3

“Pegangan! Nanti kamu jatuh,” perintahnya ketika aku duduk diam di boncengannya.

“Nggak. Tenang aja,” jawabku mengelak dengan menumpukan kedua telapak tangan pada lututku. Aku mendengar dia berdecak.

“Ichlal,” panggilnya pelan bernada memperingatkan sambil mengurangi kecepatan laju motornya.

“Ini sudah aman, Bang. Ini pegangan juga kok.” Sejujurnya aku masih merasa canggung untuk memeluk ataupun sekedar menyentuh bagian tubuhnya di tempat umum. Aku bukan tidak tahu kalau terkadang dia cukup geregetan dengan sikapku, sedang dia menginginkan apa yang sewajarnya sepasang kekasih atau suami istri lakukan.

“Bukan itu! Peluk Abang! Sekarang!”

Tangannya bergerak mengambil tanganku lalu menariknya hingga aku merapat padanya. Dia membuat satu tanganku memeluk satu sisi badannya.

“Satunya lagi mana?”

Aku mengulurkan tanganku untuk membuat simpul pelukan di perutnya. Tidak berhenti sampai di situ, satu tangan yang tadi dia gunakan untuk menarik tanganku kini menggenggam simpulan tanganku. Dia memberikan usapan di sana. Dan aku bisa melihat senyumnya dari spion. Sedang aku sendiri menahan sebuah perasaan entah apa namanya. Juga degub jantung yang semakin cepat. Apa aku sudah jatuh cinta pada sosok pria ini?

“Kamu yakin nggak mau request makan apa?” tanyanya setelah beberapa saat berlalu dalam diam.

Aku tidak tahu apa yang membuatku pada akhirnya menumpukan daguku di satu sisi bahunya.
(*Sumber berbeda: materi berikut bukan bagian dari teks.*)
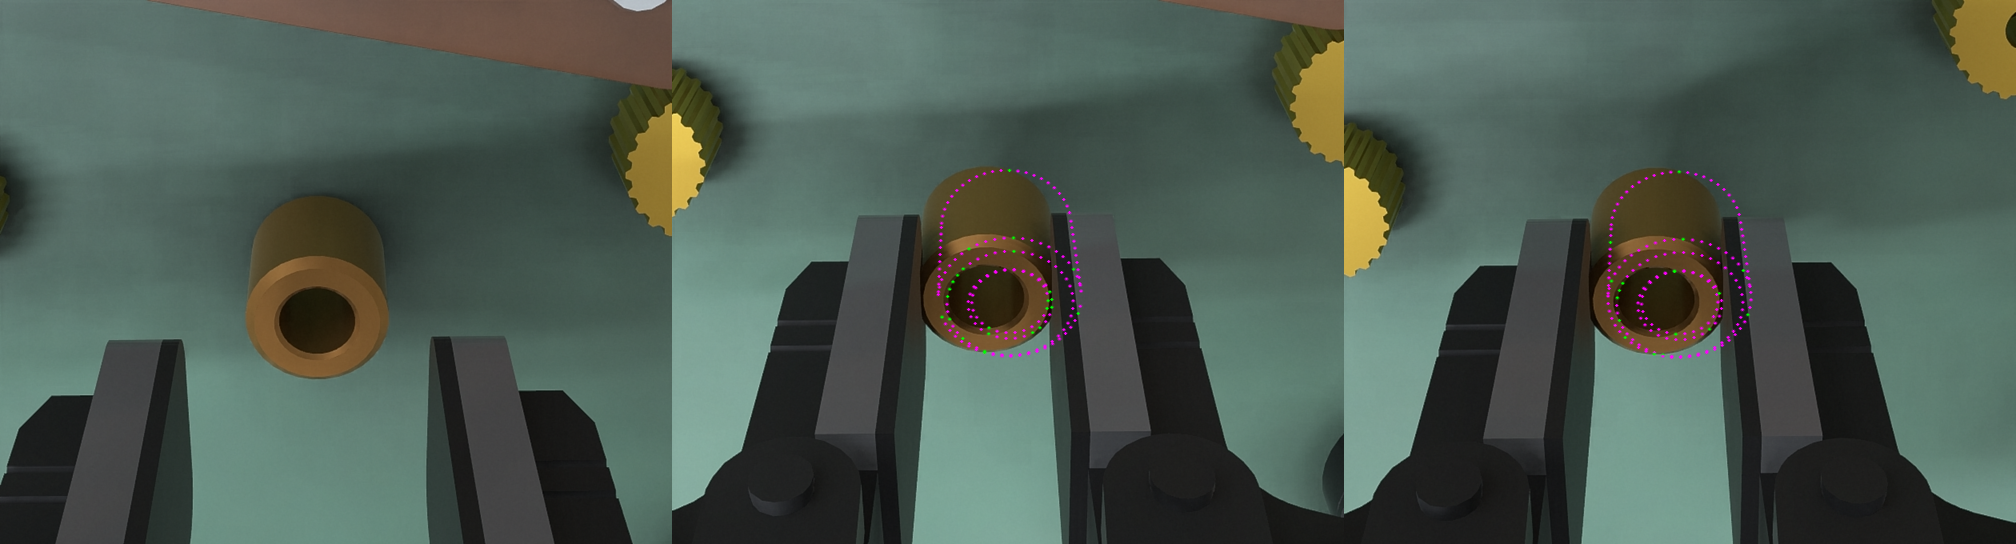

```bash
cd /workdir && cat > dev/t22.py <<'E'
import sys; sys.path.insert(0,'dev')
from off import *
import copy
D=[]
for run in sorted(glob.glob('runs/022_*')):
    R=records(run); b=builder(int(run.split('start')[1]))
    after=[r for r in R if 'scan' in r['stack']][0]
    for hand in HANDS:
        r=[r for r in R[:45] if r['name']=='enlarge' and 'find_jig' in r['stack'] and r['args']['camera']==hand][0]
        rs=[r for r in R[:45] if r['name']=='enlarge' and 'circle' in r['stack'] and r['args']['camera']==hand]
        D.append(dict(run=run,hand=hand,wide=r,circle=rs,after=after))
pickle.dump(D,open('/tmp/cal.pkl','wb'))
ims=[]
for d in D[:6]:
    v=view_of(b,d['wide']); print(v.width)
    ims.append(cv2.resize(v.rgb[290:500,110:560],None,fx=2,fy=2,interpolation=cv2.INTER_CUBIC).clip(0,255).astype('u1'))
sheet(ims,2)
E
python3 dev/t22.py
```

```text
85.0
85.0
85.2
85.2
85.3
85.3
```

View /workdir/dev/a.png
Membiarkan tubuhku bersandar di punggungnya. Tapi kemudian aku merasakan gerakan merapat kepadaku darinya.

“Nggak. Aku ikut Abang aja,” jawabku kali ini dengan yakin. Aku merasakan bibirku tersenyum ringan di bahunya. Ini sebuah kenyamanan yang baru saja menggulungku, melupakan kecanggungan yang tadi tercipta.

“Tapi nanti dimakan sampai habis tanpa protes ya?”

“Iya.”

“Benar? Yakin? Karena cewek, sekarang bilang iya, pas sampai di tempat berubah lagi, nggak mau.”

Aku mendengus. Tanganku bergerak mencubit kecil perutnya, membuatnya tergelak di antara ringisan sakitnya.

“Aku nggak yang kayak gitu!”

“Astaga! Abang nggak pernah bermimpi punya istri seganas kamu, Ichlal!” pekiknya tertahan.

Aku melebarkan mataku, menarik satu tanganku untuk menepuk keras punggungnya. Dia membuatku merasa menjengkelkan.

“Aduh! Ichlal, demi apa? Sebentar lagi akan ada stempel di perut Abang karena cubitan kamu. Juga di punggung,” omelnya tapi kemudian dia terbahak di antara ringisannya ketika aku menambah satu cubitan lagi di lengannya.

“Orang tuh kalau sama suami dicium, disayang. Bukan dianiaya begini. Ya Allah, dosa apa aku,” gerutunya.

“Kalau Abang nggak nyebelin juga nggak dapat cubitan,” elakku membela diri.

“Tuh, wanita selalu benar kan?” Dia kembali meledekku dengan argumen mengenai paten perbedaan pria dan wanita.

Aku mendengus. Dia sering mengajakku ribut-ribut kecil dengan argumen-argumennya. Itu sangat menjengkelkan. Tapi aku tahu, ini bukan untuk debat yang serius. Dia hanya senang membuatku jengkel dengan perdebatan konyolnya. Dan biasanya berakhir dengan remasan gemas di puncak kepalaku.

“Ya, ya. Wanita selalu benar,” ucapku akhirnya seiring dia membelokkan motornya, menepi di sebuah tempat makan di pinggir jalan.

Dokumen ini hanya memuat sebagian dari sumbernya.